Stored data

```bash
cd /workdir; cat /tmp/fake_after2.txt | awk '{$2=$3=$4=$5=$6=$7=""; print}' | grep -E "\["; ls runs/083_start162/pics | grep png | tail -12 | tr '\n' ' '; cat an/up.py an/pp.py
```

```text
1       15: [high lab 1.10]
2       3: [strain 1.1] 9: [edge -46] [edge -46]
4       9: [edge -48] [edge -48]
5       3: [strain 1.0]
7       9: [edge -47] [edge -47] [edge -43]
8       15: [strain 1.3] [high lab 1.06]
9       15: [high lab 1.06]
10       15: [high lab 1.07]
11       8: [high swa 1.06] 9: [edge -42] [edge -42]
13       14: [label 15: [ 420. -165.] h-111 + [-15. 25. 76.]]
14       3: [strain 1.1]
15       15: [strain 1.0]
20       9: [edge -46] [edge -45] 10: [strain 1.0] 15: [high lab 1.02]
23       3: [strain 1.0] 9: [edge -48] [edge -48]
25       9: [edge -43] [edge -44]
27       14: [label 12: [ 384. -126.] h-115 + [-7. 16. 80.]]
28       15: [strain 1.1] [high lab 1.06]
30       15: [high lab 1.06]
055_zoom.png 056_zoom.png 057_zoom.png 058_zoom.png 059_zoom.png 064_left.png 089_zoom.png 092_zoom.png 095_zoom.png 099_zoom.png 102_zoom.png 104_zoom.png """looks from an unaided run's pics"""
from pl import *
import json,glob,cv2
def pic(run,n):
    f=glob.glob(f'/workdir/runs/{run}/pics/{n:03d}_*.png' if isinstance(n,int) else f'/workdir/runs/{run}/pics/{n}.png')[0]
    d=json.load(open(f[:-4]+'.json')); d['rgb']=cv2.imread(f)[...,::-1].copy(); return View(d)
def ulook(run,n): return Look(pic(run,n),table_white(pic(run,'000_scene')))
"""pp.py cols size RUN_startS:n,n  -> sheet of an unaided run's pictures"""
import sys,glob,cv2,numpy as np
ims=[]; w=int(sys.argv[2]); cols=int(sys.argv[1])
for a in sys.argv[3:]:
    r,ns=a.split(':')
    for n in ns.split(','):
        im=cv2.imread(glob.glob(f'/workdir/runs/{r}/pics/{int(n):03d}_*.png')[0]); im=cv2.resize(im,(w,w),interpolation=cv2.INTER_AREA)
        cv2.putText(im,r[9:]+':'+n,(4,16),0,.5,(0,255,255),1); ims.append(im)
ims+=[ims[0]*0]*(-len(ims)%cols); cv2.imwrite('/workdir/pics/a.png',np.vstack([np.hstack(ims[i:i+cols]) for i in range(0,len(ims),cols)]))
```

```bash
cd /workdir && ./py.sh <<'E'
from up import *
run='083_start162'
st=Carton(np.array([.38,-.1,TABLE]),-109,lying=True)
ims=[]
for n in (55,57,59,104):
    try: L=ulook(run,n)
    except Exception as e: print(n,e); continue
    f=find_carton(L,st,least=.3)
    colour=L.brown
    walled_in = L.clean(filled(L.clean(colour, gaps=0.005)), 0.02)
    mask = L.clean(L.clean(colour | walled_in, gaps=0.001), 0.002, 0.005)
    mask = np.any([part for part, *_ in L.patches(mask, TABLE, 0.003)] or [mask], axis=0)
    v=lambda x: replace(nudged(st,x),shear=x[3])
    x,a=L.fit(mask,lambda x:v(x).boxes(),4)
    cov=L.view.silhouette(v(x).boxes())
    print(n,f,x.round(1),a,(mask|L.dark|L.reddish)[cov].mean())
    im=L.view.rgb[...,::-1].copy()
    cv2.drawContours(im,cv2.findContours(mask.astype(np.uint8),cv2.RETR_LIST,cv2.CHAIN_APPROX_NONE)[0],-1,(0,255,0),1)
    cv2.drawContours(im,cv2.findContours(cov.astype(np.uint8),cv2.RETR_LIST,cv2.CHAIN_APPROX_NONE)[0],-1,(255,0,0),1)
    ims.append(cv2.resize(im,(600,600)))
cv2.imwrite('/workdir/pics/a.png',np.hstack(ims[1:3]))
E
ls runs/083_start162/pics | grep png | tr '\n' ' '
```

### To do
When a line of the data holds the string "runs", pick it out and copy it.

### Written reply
cd /workdir; cat /tmp/fake_after2.txt | awk '{$2=$3=$4=$5=$6=$7=""; print}' | grep -E "\["; ls runs/083_start162/pics | grep png | tail -12 | tr '\n' ' '; cat an/up.py an/pp.py
    f=glob.glob(f'/workdir/runs/{run}/pics/{n:03d}_*.png' if isinstance(n,int) else f'/workdir/runs/{run}/pics/{n}.png')[0]
        im=cv2.imread(glob.glob(f'/workdir/runs/{r}/pics/{int(n):03d}_*.png')[0]); im=cv2.resize(im,(w,w),interpolation=cv2.INTER_AREA)
ls runs/083_start162/pics | grep png | tr '\n' ' '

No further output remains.